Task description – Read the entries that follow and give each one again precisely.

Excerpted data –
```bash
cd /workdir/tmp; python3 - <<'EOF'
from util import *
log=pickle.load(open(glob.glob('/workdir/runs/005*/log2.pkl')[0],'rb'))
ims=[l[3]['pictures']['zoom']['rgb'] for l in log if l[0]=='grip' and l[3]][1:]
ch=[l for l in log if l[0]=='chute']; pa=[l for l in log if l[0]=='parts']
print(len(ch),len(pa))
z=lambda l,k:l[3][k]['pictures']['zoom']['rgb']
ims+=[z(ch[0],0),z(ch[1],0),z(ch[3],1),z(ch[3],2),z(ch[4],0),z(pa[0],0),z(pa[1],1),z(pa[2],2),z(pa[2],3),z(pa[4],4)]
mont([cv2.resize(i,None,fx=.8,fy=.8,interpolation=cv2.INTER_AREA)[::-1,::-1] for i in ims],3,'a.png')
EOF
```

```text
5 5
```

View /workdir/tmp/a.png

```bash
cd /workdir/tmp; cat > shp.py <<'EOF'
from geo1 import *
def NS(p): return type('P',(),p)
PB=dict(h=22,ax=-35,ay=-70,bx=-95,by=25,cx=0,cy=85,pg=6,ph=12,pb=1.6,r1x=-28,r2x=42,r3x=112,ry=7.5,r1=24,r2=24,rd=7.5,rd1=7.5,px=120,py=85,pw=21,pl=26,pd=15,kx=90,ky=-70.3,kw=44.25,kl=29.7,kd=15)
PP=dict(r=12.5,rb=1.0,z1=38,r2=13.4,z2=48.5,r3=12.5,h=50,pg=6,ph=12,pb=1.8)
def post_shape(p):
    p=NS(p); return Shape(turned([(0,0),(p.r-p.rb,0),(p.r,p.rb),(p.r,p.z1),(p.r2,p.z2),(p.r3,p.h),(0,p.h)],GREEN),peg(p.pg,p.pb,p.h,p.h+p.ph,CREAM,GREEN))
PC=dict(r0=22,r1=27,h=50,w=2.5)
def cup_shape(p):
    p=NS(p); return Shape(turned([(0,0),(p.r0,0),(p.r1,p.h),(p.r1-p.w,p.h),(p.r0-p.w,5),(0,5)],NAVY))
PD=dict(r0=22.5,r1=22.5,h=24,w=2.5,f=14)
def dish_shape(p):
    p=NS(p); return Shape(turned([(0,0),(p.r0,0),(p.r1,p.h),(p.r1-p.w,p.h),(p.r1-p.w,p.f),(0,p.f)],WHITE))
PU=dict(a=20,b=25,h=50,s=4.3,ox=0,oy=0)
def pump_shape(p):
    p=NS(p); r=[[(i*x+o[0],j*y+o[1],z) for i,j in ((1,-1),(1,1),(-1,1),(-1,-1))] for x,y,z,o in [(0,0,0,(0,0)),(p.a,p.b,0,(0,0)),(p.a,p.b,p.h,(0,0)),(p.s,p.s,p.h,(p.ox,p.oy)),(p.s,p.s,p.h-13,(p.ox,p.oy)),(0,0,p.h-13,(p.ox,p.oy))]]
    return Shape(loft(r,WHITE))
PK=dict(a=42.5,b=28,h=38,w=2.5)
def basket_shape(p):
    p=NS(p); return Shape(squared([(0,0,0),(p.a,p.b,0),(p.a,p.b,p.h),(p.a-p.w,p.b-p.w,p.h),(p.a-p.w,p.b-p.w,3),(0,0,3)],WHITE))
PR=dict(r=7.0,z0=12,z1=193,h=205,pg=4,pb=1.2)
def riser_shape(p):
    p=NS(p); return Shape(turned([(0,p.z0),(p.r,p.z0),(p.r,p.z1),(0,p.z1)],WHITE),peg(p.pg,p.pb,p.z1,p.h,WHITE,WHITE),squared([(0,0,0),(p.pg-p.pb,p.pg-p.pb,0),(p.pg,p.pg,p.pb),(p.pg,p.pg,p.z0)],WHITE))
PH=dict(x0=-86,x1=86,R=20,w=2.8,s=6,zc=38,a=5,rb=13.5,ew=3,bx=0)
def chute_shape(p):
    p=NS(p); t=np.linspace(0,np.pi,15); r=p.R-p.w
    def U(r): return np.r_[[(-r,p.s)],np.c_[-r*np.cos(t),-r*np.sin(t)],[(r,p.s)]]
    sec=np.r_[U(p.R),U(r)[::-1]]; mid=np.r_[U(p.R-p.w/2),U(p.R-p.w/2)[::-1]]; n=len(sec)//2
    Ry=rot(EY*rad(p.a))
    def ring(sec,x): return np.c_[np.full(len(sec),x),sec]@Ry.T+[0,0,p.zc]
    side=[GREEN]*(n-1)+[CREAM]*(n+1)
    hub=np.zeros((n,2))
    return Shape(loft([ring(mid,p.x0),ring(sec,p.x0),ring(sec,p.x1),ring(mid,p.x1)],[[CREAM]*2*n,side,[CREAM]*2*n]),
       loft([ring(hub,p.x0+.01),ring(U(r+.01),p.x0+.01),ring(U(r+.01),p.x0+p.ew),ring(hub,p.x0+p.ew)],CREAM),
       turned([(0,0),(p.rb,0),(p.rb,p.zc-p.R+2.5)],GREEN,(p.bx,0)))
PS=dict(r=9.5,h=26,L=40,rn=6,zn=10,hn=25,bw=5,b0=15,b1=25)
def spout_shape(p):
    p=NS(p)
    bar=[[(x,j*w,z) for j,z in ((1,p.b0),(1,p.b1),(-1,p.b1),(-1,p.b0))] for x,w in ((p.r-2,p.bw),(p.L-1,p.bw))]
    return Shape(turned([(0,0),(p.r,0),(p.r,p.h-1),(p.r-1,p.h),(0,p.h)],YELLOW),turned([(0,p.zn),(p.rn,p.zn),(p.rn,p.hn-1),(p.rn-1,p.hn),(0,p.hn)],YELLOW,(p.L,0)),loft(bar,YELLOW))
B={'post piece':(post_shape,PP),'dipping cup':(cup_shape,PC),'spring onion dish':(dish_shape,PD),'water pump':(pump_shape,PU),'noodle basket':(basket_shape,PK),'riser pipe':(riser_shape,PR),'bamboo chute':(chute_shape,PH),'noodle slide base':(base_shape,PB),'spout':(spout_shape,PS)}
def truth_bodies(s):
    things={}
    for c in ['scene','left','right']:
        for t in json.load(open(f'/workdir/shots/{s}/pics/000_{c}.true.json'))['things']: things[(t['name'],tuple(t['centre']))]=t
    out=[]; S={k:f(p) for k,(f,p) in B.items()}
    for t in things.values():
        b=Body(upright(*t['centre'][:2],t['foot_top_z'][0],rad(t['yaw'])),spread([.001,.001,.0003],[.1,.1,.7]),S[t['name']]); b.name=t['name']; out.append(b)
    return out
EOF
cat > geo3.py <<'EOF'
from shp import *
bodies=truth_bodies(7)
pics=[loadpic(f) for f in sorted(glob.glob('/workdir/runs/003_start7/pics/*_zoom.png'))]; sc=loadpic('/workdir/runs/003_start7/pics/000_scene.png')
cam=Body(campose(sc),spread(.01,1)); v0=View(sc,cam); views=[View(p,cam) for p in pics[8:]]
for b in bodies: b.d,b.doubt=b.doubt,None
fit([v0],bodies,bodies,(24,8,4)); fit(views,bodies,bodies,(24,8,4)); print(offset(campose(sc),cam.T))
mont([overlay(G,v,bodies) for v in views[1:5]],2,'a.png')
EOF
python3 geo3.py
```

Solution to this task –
```bash
cd /workdir/tmp; python3 - <<'EOF'
from util import *
log=pickle.load(open(glob.glob('/workdir/runs/005*/log2.pkl')[0],'rb'))
ims=[l[3]['pictures']['zoom']['rgb'] for l in log if l[0]=='grip' and l[3]][1:]
ch=[l for l in log if l[0]=='chute']; pa=[l for l in log if l[0]=='parts']
print(len(ch),len(pa))
z=lambda l,k:l[3][k]['pictures']['zoom']['rgb']
ims+=[z(ch[0],0),z(ch[1],0),z(ch[3],1),z(ch[3],2),z(ch[4],0),z(pa[0],0),z(pa[1],1),z(pa[2],2),z(pa[2],3),z(pa[4],4)]
mont([cv2.resize(i,None,fx=.8,fy=.8,interpolation=cv2.INTER_AREA)[::-1,::-1] for i in ims],3,'a.png')
EOF
```

```text
5 5
```

View /workdir/tmp/a.png

```bash
cd /workdir/tmp; cat > shp.py <<'EOF'
from geo1 import *
def NS(p): return type('P',(),p)
PB=dict(h=22,ax=-35,ay=-70,bx=-95,by=25,cx=0,cy=85,pg=6,ph=12,pb=1.6,r1x=-28,r2x=42,r3x=112,ry=7.5,r1=24,r2=24,rd=7.5,rd1=7.5,px=120,py=85,pw=21,pl=26,pd=15,kx=90,ky=-70.3,kw=44.25,kl=29.7,kd=15)
PP=dict(r=12.5,rb=1.0,z1=38,r2=13.4,z2=48.5,r3=12.5,h=50,pg=6,ph=12,pb=1.8)
def post_shape(p):
    p=NS(p); return Shape(turned([(0,0),(p.r-p.rb,0),(p.r,p.rb),(p.r,p.z1),(p.r2,p.z2),(p.r3,p.h),(0,p.h)],GREEN),peg(p.pg,p.pb,p.h,p.h+p.ph,CREAM,GREEN))
PC=dict(r0=22,r1=27,h=50,w=2.5)
def cup_shape(p):
    p=NS(p); return Shape(turned([(0,0),(p.r0,0),(p.r1,p.h),(p.r1-p.w,p.h),(p.r0-p.w,5),(0,5)],NAVY))
PD=dict(r0=22.5,r1=22.5,h=24,w=2.5,f=14)
def dish_shape(p):
    p=NS(p); return Shape(turned([(0,0),(p.r0,0),(p.r1,p.h),(p.r1-p.w,p.h),(p.r1-p.w,p.f),(0,p.f)],WHITE))
PU=dict(a=20,b=25,h=50,s=4.3,ox=0,oy=0)
def pump_shape(p):
    p=NS(p); r=[[(i*x+o[0],j*y+o[1],z) for i,j in ((1,-1),(1,1),(-1,1),(-1,-1))] for x,y,z,o in [(0,0,0,(0,0)),(p.a,p.b,0,(0,0)),(p.a,p.b,p.h,(0,0)),(p.s,p.s,p.h,(p.ox,p.oy)),(p.s,p.s,p.h-13,(p.ox,p.oy)),(0,0,p.h-13,(p.ox,p.oy))]]
    return Shape(loft(r,WHITE))
PK=dict(a=42.5,b=28,h=38,w=2.5)
def basket_shape(p):
    p=NS(p); return Shape(squared([(0,0,0),(p.a,p.b,0),(p.a,p.b,p.h),(p.a-p.w,p.b-p.w,p.h),(p.a-p.w,p.b-p.w,3),(0,0,3)],WHITE))
PR=dict(r=7.0,z0=12,z1=193,h=205,pg=4,pb=1.2)
def riser_shape(p):
    p=NS(p); return Shape(turned([(0,p.z0),(p.r,p.z0),(p.r,p.z1),(0,p.z1)],WHITE),peg(p.pg,p.pb,p.z1,p.h,WHITE,WHITE),squared([(0,0,0),(p.pg-p.pb,p.pg-p.pb,0),(p.pg,p.pg,p.pb),(p.pg,p.pg,p.z0)],WHITE))
PH=dict(x0=-86,x1=86,R=20,w=2.8,s=6,zc=38,a=5,rb=13.5,ew=3,bx=0)
def chute_shape(p):
    p=NS(p); t=np.linspace(0,np.pi,15); r=p.R-p.w
    def U(r): return np.r_[[(-r,p.s)],np.c_[-r*np.cos(t),-r*np.sin(t)],[(r,p.s)]]
    sec=np.r_[U(p.R),U(r)[::-1]]; mid=np.r_[U(p.R-p.w/2),U(p.R-p.w/2)[::-1]]; n=len(sec)//2
    Ry=rot(EY*rad(p.a))
    def ring(sec,x): return np.c_[np.full(len(sec),x),sec]@Ry.T+[0,0,p.zc]
    side=[GREEN]*(n-1)+[CREAM]*(n+1)
    hub=np.zeros((n,2))
    return Shape(loft([ring(mid,p.x0),ring(sec,p.x0),ring(sec,p.x1),ring(mid,p.x1)],[[CREAM]*2*n,side,[CREAM]*2*n]),
       loft([ring(hub,p.x0+.01),ring(U(r+.01),p.x0+.01),ring(U(r+.01),p.x0+p.ew),ring(hub,p.x0+p.ew)],CREAM),
       turned([(0,0),(p.rb,0),(p.rb,p.zc-p.R+2.5)],GREEN,(p.bx,0)))
PS=dict(r=9.5,h=26,L=40,rn=6,zn=10,hn=25,bw=5,b0=15,b1=25)
def spout_shape(p):
    p=NS(p)
    bar=[[(x,j*w,z) for j,z in ((1,p.b0),(1,p.b1),(-1,p.b1),(-1,p.b0))] for x,w in ((p.r-2,p.bw),(p.L-1,p.bw))]
    return Shape(turned([(0,0),(p.r,0),(p.r,p.h-1),(p.r-1,p.h),(0,p.h)],YELLOW),turned([(0,p.zn),(p.rn,p.zn),(p.rn,p.hn-1),(p.rn-1,p.hn),(0,p.hn)],YELLOW,(p.L,0)),loft(bar,YELLOW))
B={'post piece':(post_shape,PP),'dipping cup':(cup_shape,PC),'spring onion dish':(dish_shape,PD),'water pump':(pump_shape,PU),'noodle basket':(basket_shape,PK),'riser pipe':(riser_shape,PR),'bamboo chute':(chute_shape,PH),'noodle slide base':(base_shape,PB),'spout':(spout_shape,PS)}
def truth_bodies(s):
    things={}
    for c in ['scene','left','right']:
        for t in json.load(open(f'/workdir/shots/{s}/pics/000_{c}.true.json'))['things']: things[(t['name'],tuple(t['centre']))]=t
    out=[]; S={k:f(p) for k,(f,p) in B.items()}
    for t in things.values():
        b=Body(upright(*t['centre'][:2],t['foot_top_z'][0],rad(t['yaw'])),spread([.001,.001,.0003],[.1,.1,.7]),S[t['name']]); b.name=t['name']; out.append(b)
    return out
EOF
cat > geo3.py <<'EOF'
from shp import *
bodies=truth_bodies(7)
pics=[loadpic(f) for f in sorted(glob.glob('/workdir/runs/003_start7/pics/*_zoom.png'))]; sc=loadpic('/workdir/runs/003_start7/pics/000_scene.png')
cam=Body(campose(sc),spread(.01,1)); v0=View(sc,cam); views=[View(p,cam) for p in pics[8:]]
for b in bodies: b.d,b.doubt=b.doubt,None
fit([v0],bodies,bodies,(24,8,4)); fit(views,bodies,bodies,(24,8,4)); print(offset(campose(sc),cam.T))
mont([overlay(G,v,bodies) for v in views[1:5]],2,'a.png')
EOF
python3 geo3.py
```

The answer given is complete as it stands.